Damião Barbosa explica o calendário anual do Rio Tiquié e fala sobre os artefatos do Rio Negro no Humboldt Forum 📷 Danilo Parra

Damião e Rogelino são moradores de comunidades situadas no Alto Rio Negro, mais especificamente no Rio Tiquié, próximas à fronteira com a Colômbia. Falantes de makuna e tukano, respectivamente, eles são Agentes Indígenas de Manejo Ambiental (Aimas), constituindo com seus colegas um grupo de quase 50. 

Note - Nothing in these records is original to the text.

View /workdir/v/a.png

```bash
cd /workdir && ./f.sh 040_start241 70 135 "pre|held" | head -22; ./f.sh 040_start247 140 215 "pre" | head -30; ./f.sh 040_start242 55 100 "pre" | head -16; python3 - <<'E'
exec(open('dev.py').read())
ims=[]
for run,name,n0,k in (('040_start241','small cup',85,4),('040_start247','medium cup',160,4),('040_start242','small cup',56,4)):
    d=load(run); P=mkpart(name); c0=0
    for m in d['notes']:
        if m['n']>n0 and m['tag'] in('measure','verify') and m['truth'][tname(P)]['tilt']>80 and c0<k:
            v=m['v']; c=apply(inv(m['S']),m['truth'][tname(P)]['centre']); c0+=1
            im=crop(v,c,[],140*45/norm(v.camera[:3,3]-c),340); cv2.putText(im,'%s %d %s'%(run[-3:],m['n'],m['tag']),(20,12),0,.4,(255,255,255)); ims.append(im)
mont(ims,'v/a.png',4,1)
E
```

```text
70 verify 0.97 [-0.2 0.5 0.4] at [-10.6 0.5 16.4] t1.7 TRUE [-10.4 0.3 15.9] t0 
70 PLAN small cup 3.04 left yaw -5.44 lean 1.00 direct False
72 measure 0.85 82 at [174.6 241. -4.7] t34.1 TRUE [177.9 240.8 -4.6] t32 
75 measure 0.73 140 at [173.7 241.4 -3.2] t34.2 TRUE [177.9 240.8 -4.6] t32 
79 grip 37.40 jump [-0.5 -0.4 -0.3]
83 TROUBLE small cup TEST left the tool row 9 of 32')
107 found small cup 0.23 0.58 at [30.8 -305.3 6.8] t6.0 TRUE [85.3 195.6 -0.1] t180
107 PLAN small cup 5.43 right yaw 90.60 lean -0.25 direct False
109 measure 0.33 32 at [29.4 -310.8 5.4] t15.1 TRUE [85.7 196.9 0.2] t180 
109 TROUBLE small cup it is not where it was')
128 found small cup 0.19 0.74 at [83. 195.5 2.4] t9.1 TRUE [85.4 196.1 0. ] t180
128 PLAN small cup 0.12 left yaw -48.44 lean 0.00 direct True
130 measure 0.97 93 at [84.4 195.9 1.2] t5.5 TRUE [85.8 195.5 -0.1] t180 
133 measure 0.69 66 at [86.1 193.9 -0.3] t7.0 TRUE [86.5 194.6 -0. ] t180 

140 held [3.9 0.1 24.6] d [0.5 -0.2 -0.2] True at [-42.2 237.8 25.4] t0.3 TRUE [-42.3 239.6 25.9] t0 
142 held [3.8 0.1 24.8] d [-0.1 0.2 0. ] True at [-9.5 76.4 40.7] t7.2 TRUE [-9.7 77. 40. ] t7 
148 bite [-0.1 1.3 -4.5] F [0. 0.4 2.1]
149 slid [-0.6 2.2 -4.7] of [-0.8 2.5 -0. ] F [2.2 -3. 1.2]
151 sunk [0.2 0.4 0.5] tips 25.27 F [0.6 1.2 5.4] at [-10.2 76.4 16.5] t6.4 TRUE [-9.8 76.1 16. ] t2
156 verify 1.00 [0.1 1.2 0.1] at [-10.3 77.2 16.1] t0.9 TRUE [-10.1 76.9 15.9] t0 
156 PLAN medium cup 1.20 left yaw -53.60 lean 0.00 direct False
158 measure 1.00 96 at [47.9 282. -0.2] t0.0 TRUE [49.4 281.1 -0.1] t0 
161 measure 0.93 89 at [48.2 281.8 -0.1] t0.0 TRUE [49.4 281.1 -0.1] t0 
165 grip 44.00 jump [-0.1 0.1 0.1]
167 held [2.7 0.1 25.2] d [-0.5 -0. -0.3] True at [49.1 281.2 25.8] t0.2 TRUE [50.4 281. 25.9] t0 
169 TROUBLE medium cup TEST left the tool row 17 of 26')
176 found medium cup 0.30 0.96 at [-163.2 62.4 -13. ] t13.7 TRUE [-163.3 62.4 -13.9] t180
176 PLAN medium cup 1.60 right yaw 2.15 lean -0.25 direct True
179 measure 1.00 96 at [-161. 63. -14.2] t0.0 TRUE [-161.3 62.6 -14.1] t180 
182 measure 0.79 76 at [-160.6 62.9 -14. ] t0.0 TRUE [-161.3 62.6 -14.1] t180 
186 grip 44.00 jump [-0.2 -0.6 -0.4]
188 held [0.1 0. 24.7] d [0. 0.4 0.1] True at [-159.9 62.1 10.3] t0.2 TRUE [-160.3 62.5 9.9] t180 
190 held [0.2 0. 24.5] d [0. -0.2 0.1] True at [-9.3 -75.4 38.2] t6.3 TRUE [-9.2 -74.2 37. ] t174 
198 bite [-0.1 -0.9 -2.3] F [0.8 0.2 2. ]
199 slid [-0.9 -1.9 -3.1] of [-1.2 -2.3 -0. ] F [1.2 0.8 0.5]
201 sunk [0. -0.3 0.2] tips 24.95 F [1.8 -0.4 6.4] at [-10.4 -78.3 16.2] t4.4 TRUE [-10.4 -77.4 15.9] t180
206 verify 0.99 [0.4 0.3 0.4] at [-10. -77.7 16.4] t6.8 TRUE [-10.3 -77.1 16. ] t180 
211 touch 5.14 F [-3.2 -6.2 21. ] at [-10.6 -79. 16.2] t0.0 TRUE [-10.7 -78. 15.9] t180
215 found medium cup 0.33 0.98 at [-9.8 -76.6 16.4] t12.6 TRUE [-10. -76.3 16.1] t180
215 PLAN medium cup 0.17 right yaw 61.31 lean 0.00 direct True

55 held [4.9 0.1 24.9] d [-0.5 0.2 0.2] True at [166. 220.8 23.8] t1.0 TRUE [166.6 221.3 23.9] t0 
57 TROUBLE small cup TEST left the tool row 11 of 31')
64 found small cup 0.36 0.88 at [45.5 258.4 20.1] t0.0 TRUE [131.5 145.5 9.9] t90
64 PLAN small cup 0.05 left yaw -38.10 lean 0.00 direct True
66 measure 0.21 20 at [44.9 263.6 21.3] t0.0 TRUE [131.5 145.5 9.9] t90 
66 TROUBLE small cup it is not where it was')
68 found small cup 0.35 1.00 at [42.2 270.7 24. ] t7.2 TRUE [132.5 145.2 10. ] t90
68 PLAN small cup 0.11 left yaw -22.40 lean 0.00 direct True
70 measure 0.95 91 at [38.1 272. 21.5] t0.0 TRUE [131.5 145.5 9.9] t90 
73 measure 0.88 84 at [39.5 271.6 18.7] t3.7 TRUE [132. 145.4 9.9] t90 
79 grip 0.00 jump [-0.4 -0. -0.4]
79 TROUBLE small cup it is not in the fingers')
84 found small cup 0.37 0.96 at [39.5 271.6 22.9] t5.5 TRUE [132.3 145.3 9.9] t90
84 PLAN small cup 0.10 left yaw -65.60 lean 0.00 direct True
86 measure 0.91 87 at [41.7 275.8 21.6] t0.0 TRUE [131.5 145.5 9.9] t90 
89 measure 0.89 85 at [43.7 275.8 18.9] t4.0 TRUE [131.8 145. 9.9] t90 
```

Eles realizam pesquisas em suas comunidades sobre o meio ambiente e sobre como manejar seus recursos e ciclos, de acordo com conhecimentos acumulados ao longo de muitas gerações vivendo nessa região da Amazônia. São agentes do manejo do mundo, o que inclui também curar as épocas do ano para que as estações passem no tempo certo, sem doenças ou infortúnios, e traduzem suas observações e práticas em registros escritos diariamente e outros materiais textuais, orais e artísticos.

A dupla rionegrina se juntou com representantes de várias partes do mundo, e para além dos encontros com as coleções, foi porta-voz para falar das parcerias com o Humboldt Forum.

Rogelino mostra banco tukano para ministra alemã Claudia Roth
Rogelino mostra banco tukano para ministra alemã Claudia Roth, com tradução de Andrea Sholz 📷 Divulgação/Humboldt Forum

Além de Rogelino e Damião, havia indígenas de comunidades dos lados colombiano e venezuelano do Rio Negro e também representantes e parceiros da América do Norte, África e Índia e Papua Nova Guiné na semana de inauguração do museu. 

Uma das visitantes foi a Ministra da Cultura alemã Claudia Roth, que conversou com Damião e Rogelino sobre artefatos como o banco tukano. No espaço expositivo da Amazônia, a dupla também mostrou o trabalho que faz de descrição dos ciclos anuais, com desenhos e a relação com os objetos rituais lá expostos. 

No mesmo setor, houve ainda apresentações de Diana Guzman e Orlando Villegas, dos povos Desana e Kotiria, respectivamente, vindos do Vaupés colombiano, e dos Ye’kwana do Alto Rio Caura, que produziram um vídeo sobre uma narrativa mítica e também expuseram um mapa detalhado de seu território na Venezuela, próximo da fronteira com o Brasil.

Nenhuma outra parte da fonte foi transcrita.